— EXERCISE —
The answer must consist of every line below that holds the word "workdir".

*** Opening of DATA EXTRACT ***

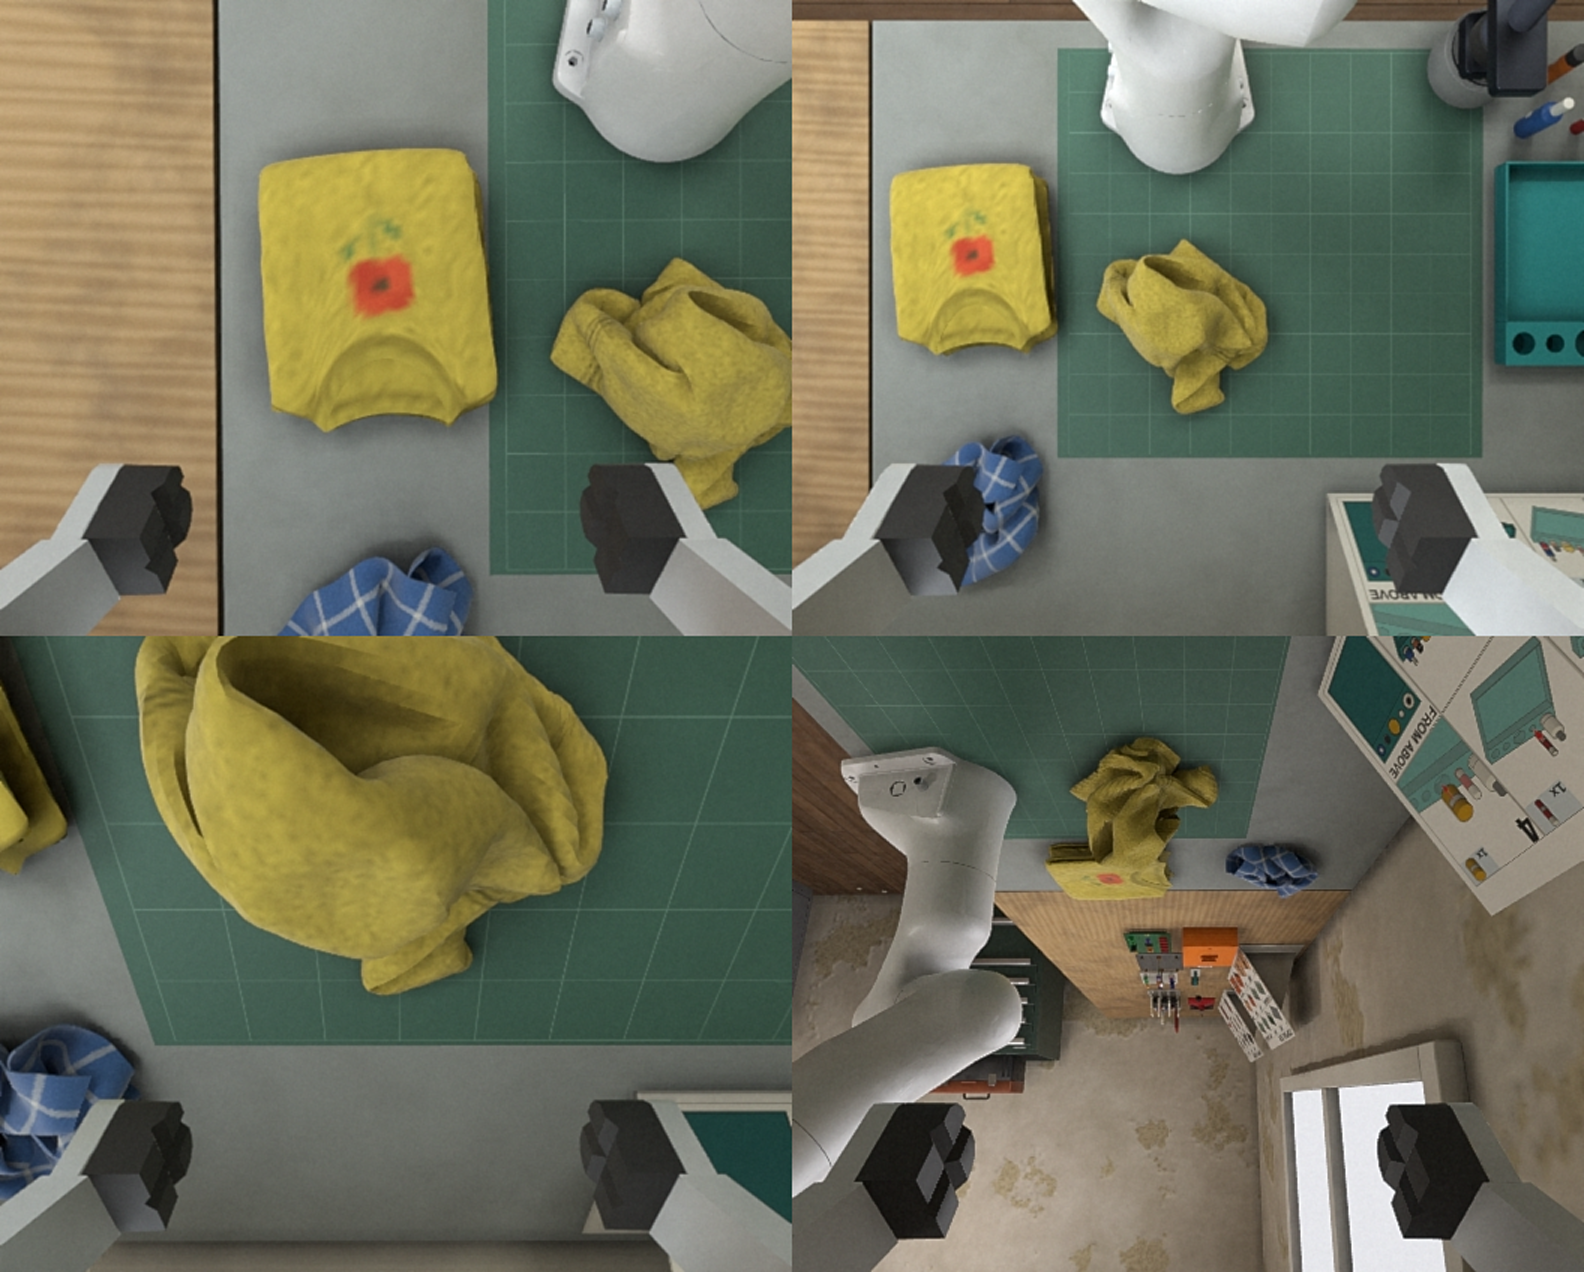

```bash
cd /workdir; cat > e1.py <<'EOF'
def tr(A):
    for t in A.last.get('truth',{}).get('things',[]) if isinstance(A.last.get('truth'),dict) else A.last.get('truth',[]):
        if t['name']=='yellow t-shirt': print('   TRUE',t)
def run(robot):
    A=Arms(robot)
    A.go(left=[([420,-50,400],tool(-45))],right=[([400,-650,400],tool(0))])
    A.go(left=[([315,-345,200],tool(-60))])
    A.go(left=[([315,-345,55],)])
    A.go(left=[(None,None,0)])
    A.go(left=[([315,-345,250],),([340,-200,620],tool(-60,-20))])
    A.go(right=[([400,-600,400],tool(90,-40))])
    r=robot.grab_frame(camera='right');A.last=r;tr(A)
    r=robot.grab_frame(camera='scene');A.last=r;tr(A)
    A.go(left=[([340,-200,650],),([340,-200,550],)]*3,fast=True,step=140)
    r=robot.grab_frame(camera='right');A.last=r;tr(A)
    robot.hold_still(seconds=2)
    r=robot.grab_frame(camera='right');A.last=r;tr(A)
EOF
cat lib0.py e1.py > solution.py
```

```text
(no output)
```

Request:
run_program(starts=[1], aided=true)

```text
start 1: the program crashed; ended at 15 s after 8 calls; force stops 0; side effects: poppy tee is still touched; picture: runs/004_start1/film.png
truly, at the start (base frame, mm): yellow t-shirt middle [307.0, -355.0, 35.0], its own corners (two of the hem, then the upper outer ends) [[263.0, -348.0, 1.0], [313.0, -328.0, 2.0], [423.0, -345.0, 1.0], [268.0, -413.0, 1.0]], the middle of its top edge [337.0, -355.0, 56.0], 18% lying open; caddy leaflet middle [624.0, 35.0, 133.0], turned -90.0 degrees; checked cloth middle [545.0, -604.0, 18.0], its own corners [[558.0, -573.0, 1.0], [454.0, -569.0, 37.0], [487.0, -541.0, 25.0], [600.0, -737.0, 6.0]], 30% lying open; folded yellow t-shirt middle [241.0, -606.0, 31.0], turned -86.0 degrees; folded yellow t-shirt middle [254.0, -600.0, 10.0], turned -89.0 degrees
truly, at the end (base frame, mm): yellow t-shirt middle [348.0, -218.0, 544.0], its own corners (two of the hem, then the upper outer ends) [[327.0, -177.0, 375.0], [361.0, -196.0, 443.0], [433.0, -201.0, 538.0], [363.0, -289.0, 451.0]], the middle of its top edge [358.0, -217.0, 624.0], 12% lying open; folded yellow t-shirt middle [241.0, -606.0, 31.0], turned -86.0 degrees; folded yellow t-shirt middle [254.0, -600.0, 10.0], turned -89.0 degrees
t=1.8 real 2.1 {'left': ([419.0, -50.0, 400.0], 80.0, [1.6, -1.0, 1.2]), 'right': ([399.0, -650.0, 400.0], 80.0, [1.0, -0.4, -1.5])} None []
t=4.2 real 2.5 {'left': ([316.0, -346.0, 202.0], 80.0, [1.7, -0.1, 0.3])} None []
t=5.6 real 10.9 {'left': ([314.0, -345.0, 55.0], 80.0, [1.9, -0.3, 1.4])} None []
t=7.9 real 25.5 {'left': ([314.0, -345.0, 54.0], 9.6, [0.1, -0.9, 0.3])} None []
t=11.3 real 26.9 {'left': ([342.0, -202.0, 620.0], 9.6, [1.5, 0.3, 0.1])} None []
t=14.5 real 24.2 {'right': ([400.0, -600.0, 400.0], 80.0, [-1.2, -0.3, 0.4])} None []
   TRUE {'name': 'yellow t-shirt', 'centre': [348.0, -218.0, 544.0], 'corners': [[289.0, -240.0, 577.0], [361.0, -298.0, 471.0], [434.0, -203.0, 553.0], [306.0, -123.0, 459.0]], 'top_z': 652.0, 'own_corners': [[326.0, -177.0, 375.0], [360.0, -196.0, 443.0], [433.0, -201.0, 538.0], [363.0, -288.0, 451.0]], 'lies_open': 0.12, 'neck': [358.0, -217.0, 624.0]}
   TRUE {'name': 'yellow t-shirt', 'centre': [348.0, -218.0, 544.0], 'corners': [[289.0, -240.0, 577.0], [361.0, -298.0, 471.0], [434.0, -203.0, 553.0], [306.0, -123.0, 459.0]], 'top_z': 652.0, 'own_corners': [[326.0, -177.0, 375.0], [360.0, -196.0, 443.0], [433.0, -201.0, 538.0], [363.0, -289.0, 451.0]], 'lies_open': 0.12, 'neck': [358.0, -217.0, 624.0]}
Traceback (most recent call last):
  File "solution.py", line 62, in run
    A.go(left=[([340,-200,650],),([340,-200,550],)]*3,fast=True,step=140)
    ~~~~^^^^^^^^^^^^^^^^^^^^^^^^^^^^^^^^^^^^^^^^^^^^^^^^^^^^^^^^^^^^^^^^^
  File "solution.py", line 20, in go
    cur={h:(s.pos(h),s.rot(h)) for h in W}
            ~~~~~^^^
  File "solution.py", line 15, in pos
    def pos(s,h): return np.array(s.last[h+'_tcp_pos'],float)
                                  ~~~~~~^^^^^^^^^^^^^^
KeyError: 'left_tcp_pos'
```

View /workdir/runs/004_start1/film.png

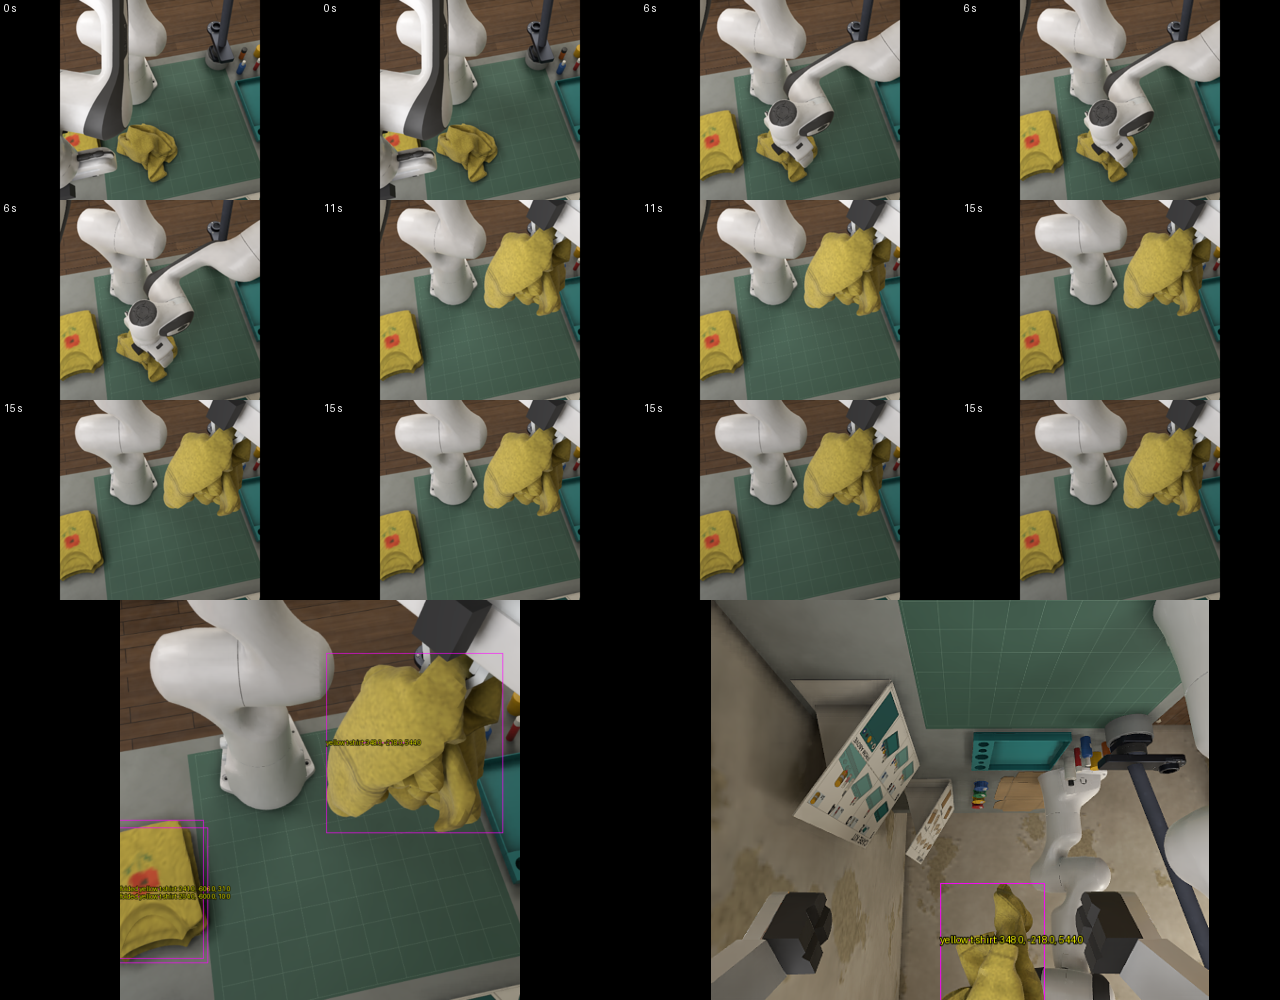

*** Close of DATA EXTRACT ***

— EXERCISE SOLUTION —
cd /workdir; cat > e1.py <<'EOF'
View /workdir/runs/004_start1/film.png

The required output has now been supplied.